In this article, I will suggest some reasons you should pay more attention to this issue and provide you with a simple framework for getting started in addressing security in your designs, even when you don't think you need to.
I'm sure you already know that embedded systems form the dominant basis of computing today. I like to think of them like insects. Most people feel that the human animal dominates the Earth, when in fact it is the ubiquitous insect. There are nearly 200 million of them for every one of us, and our very survival as a species depends on them. Aside from the ones that are pests, however, insects go about much of their lives unnoticed. In the same way, though the average person remains largely unaware of the existence of embedded systems, we all rely completely on these usually small, deceptively simple little – and increasingly wired and wirelessly connected -- insectoid devices to run our most critical services.

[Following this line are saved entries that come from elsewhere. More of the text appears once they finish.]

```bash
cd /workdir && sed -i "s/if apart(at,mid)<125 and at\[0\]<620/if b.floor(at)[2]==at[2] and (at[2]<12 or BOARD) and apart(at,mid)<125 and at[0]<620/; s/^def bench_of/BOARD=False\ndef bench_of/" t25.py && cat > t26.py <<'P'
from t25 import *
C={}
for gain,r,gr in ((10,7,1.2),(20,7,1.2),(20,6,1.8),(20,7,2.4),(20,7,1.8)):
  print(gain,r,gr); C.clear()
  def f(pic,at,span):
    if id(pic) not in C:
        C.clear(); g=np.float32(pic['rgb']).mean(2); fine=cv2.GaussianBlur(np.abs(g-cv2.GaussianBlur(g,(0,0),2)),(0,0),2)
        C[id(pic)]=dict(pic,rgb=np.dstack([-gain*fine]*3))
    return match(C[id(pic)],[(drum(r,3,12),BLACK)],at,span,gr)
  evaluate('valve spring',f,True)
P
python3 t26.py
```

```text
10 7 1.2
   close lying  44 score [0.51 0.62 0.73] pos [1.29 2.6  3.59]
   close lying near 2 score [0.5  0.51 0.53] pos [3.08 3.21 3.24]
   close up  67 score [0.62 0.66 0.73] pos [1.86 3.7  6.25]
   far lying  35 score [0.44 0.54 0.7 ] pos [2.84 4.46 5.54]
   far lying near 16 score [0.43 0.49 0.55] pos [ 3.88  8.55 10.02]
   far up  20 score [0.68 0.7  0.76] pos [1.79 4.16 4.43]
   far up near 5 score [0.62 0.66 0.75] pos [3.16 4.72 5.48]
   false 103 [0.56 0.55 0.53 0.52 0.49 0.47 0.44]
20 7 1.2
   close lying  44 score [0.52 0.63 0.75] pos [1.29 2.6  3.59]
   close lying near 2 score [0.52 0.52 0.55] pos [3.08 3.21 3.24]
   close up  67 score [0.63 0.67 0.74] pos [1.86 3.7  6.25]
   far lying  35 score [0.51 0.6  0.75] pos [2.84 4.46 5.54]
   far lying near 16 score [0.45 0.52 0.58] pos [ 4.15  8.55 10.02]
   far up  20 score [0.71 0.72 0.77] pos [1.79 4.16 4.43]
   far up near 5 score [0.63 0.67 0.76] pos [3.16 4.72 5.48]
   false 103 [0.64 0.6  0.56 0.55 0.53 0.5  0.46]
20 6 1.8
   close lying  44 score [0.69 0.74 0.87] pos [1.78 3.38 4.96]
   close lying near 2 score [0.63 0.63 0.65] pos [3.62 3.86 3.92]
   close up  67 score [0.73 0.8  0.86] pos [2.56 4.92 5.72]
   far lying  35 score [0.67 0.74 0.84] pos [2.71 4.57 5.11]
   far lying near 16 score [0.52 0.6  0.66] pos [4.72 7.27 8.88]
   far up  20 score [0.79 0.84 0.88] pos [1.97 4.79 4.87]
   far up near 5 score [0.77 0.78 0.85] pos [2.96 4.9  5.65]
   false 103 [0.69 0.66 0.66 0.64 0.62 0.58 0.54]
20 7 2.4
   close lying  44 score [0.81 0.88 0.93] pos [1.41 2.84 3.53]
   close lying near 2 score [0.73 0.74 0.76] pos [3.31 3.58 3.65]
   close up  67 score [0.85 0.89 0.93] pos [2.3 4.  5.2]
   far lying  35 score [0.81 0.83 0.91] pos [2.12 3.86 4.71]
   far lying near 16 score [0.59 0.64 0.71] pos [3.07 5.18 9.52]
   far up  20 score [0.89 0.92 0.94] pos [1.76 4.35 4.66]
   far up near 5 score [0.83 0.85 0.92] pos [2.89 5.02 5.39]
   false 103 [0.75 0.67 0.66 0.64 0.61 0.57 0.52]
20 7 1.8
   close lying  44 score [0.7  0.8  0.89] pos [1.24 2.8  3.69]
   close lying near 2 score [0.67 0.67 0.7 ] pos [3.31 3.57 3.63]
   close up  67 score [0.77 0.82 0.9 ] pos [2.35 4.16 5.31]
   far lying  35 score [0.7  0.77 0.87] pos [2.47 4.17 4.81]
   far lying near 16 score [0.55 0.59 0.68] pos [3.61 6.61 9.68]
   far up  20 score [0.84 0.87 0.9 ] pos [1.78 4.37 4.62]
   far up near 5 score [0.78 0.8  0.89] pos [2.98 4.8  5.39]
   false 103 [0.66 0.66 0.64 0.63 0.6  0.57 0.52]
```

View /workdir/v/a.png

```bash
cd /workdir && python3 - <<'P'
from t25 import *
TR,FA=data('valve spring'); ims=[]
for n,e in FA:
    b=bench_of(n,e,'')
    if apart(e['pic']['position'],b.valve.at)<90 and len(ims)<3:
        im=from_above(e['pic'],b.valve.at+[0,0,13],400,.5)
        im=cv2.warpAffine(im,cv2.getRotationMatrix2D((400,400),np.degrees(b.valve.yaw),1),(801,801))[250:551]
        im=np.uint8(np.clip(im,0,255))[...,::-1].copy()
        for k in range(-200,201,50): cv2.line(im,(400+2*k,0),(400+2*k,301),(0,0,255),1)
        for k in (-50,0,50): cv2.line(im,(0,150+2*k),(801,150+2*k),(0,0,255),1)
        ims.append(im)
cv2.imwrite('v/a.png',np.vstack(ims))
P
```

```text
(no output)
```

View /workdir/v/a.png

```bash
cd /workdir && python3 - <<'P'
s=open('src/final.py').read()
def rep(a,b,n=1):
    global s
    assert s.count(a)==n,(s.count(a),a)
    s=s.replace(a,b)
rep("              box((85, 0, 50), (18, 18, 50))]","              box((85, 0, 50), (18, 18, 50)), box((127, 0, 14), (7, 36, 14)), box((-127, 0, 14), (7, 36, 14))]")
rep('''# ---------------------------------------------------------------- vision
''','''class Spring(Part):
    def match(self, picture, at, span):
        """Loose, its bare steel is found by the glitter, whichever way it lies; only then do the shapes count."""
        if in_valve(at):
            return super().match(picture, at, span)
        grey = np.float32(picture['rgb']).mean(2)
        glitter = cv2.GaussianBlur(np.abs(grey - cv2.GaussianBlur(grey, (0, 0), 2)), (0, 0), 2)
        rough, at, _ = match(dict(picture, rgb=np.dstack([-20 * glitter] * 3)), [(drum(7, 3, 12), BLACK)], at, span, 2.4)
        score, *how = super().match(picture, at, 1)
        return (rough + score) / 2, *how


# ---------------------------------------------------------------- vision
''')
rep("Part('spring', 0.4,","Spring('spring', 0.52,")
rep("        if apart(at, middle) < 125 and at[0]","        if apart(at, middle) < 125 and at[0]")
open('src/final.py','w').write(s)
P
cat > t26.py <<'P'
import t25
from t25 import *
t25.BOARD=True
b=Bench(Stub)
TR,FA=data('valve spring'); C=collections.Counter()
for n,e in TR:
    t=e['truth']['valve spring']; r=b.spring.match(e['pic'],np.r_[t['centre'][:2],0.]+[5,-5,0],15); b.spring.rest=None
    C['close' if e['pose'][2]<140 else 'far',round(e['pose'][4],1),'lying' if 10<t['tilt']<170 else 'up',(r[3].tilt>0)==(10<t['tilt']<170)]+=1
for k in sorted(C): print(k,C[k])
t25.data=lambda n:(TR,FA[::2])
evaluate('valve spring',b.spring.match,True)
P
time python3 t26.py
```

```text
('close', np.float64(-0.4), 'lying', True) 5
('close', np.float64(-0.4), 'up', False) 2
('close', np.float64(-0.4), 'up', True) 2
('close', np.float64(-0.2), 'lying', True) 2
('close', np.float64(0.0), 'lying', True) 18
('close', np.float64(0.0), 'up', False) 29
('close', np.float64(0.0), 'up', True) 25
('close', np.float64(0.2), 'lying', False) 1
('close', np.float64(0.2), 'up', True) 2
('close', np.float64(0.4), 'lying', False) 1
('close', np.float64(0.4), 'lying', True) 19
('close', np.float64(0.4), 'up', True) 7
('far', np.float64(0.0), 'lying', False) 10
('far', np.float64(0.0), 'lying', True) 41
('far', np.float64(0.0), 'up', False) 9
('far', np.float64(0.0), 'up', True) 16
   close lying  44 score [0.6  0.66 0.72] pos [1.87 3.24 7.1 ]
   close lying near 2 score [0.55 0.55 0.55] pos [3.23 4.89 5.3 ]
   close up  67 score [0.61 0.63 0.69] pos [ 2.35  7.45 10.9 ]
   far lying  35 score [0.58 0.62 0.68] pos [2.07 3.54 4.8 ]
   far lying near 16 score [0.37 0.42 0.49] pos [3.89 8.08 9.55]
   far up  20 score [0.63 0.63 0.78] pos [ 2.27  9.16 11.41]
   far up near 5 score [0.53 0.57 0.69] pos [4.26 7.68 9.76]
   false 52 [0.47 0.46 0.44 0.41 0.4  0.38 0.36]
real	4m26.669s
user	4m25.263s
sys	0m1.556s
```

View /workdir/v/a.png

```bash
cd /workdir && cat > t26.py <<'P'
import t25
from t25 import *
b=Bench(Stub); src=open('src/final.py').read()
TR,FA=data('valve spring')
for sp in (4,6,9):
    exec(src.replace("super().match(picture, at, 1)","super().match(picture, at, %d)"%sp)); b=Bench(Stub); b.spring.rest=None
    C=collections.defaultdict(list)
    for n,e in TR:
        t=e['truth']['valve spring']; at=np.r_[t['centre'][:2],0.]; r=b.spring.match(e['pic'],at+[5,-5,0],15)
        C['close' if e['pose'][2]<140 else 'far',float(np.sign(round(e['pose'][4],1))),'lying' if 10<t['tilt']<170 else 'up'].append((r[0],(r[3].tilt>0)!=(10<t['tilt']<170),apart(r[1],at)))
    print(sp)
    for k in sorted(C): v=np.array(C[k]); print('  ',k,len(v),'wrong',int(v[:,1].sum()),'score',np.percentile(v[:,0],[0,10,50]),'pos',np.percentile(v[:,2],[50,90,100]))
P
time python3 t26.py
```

All this increased connectivity is a major source of security weaknesses. Embedded systems used to be blind ants, but these days the ants are required to communicate with the beetles, and do it all inside a bee hive. My earlier insect analogy successfully over-extended, I am referring to the fact that today's systems are more inter-connected. Whereas a sensor that used to have a physical readout on it was sufficient ten years ago, today's sensors may be part of an ad-hoc 802.11 wireless network (Figure 1 below), or they may report their readings back to a central management console over TCP/IP. All these new lines of external communication represent new attack vectors for hackers. The more ways in, the more exploitable your device may be.
So what am I saying? That in addition to knowing about rate monotonic analysis and priority inversion, now we need to be IT experts as well? Actually, that wouldn't help in most cases. Security issues often stem from system-level design issues, and have nothing at all to do with whether or not someone configured a firewall appropriately, or whether or not the device was designed to withstand attacks from the Internet.
It doesn't even always have to do with software. Where I live, atop nearly every intersection with a traffic light there is a little sensor to detect transmissions from "Mobile Infrared Transmitters." MIRTs are used by emergency vehicles to preempt the normal traffic actuated lights and sensors in an attempt to remove any possible traffic backups. "Hobbyists" have created their own MIRTs, which is not only illegal (as far as I can tell) but obviously could create major traffic messes in congested areas. The bottom line is that the sensors have no way to tell a "valid" MIRT in an ambulance from a bogus transmitter in some random person's car.
Of course, there are plenty of cases of "consumer level" hacking against individual devices as well. A major camera vendor once made two versions of their product with similar hardware, but the less expensive version lacked some of the features of the more expensive model. Hackers realized they could "update" the firmware on the cheaper model, effectively getting capabilities they did not pay for.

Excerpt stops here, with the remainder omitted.